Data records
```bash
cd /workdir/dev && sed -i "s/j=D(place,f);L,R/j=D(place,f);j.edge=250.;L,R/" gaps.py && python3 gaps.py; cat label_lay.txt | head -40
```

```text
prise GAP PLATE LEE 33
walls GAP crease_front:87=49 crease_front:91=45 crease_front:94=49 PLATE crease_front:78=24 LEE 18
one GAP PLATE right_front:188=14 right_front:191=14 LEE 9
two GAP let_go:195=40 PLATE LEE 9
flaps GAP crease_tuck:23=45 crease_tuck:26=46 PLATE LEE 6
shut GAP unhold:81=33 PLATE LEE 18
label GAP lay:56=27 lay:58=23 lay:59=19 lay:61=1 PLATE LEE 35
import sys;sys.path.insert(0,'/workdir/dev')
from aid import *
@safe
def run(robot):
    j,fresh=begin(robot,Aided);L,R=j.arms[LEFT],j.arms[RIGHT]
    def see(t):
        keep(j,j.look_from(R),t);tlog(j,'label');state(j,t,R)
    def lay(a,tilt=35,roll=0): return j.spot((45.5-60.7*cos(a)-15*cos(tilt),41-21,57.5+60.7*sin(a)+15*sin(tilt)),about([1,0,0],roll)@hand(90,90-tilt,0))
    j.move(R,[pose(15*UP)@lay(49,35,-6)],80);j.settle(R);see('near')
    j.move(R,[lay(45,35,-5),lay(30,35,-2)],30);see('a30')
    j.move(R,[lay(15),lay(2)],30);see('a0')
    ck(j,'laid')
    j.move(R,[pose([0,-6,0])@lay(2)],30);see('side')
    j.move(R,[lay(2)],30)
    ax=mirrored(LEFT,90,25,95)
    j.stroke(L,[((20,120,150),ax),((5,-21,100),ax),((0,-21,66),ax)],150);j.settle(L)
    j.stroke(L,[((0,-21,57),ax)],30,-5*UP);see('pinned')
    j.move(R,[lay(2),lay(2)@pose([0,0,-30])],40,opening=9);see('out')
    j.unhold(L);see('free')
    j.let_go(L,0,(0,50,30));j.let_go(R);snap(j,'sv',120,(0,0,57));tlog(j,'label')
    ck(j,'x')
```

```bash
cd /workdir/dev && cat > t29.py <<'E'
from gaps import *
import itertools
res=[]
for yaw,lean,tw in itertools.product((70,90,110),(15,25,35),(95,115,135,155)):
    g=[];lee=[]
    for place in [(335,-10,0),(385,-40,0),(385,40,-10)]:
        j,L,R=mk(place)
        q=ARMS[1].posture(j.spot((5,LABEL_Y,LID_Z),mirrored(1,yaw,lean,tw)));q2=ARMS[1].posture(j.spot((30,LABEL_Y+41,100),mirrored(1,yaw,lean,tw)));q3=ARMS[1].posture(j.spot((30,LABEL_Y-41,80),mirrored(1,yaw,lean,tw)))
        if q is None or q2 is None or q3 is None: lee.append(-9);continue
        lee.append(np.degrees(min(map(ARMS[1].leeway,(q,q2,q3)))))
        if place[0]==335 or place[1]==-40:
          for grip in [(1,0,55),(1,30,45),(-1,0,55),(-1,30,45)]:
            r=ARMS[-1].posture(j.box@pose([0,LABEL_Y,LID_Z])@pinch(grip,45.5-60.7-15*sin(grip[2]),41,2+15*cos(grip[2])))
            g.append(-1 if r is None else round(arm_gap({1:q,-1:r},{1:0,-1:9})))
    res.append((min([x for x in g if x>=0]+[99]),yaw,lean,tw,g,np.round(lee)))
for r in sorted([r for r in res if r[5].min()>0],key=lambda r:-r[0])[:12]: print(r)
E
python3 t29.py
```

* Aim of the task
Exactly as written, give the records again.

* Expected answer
```bash
cd /workdir/dev && sed -i "s/j=D(place,f);L,R/j=D(place,f);j.edge=250.;L,R/" gaps.py && python3 gaps.py; cat label_lay.txt | head -40
```

```text
prise GAP PLATE LEE 33
walls GAP crease_front:87=49 crease_front:91=45 crease_front:94=49 PLATE crease_front:78=24 LEE 18
one GAP PLATE right_front:188=14 right_front:191=14 LEE 9
two GAP let_go:195=40 PLATE LEE 9
flaps GAP crease_tuck:23=45 crease_tuck:26=46 PLATE LEE 6
shut GAP unhold:81=33 PLATE LEE 18
label GAP lay:56=27 lay:58=23 lay:59=19 lay:61=1 PLATE LEE 35
import sys;sys.path.insert(0,'/workdir/dev')
from aid import *
@safe
def run(robot):
    j,fresh=begin(robot,Aided);L,R=j.arms[LEFT],j.arms[RIGHT]
    def see(t):
        keep(j,j.look_from(R),t);tlog(j,'label');state(j,t,R)
    def lay(a,tilt=35,roll=0): return j.spot((45.5-60.7*cos(a)-15*cos(tilt),41-21,57.5+60.7*sin(a)+15*sin(tilt)),about([1,0,0],roll)@hand(90,90-tilt,0))
    j.move(R,[pose(15*UP)@lay(49,35,-6)],80);j.settle(R);see('near')
    j.move(R,[lay(45,35,-5),lay(30,35,-2)],30);see('a30')
    j.move(R,[lay(15),lay(2)],30);see('a0')
    ck(j,'laid')
    j.move(R,[pose([0,-6,0])@lay(2)],30);see('side')
    j.move(R,[lay(2)],30)
    ax=mirrored(LEFT,90,25,95)
    j.stroke(L,[((20,120,150),ax),((5,-21,100),ax),((0,-21,66),ax)],150);j.settle(L)
    j.stroke(L,[((0,-21,57),ax)],30,-5*UP);see('pinned')
    j.move(R,[lay(2),lay(2)@pose([0,0,-30])],40,opening=9);see('out')
    j.unhold(L);see('free')
    j.let_go(L,0,(0,50,30));j.let_go(R);snap(j,'sv',120,(0,0,57));tlog(j,'label')
    ck(j,'x')
```

```bash
cd /workdir/dev && cat > t29.py <<'E'
from gaps import *
import itertools
res=[]
for yaw,lean,tw in itertools.product((70,90,110),(15,25,35),(95,115,135,155)):
    g=[];lee=[]
    for place in [(335,-10,0),(385,-40,0),(385,40,-10)]:
        j,L,R=mk(place)
        q=ARMS[1].posture(j.spot((5,LABEL_Y,LID_Z),mirrored(1,yaw,lean,tw)));q2=ARMS[1].posture(j.spot((30,LABEL_Y+41,100),mirrored(1,yaw,lean,tw)));q3=ARMS[1].posture(j.spot((30,LABEL_Y-41,80),mirrored(1,yaw,lean,tw)))
        if q is None or q2 is None or q3 is None: lee.append(-9);continue
        lee.append(np.degrees(min(map(ARMS[1].leeway,(q,q2,q3)))))
        if place[0]==335 or place[1]==-40:
          for grip in [(1,0,55),(1,30,45),(-1,0,55),(-1,30,45)]:
            r=ARMS[-1].posture(j.box@pose([0,LABEL_Y,LID_Z])@pinch(grip,45.5-60.7-15*sin(grip[2]),41,2+15*cos(grip[2])))
            g.append(-1 if r is None else round(arm_gap({1:q,-1:r},{1:0,-1:9})))
    res.append((min([x for x in g if x>=0]+[99]),yaw,lean,tw,g,np.round(lee)))
for r in sorted([r for r in res if r[5].min()>0],key=lambda r:-r[0])[:12]: print(r)
E
python3 t29.py
```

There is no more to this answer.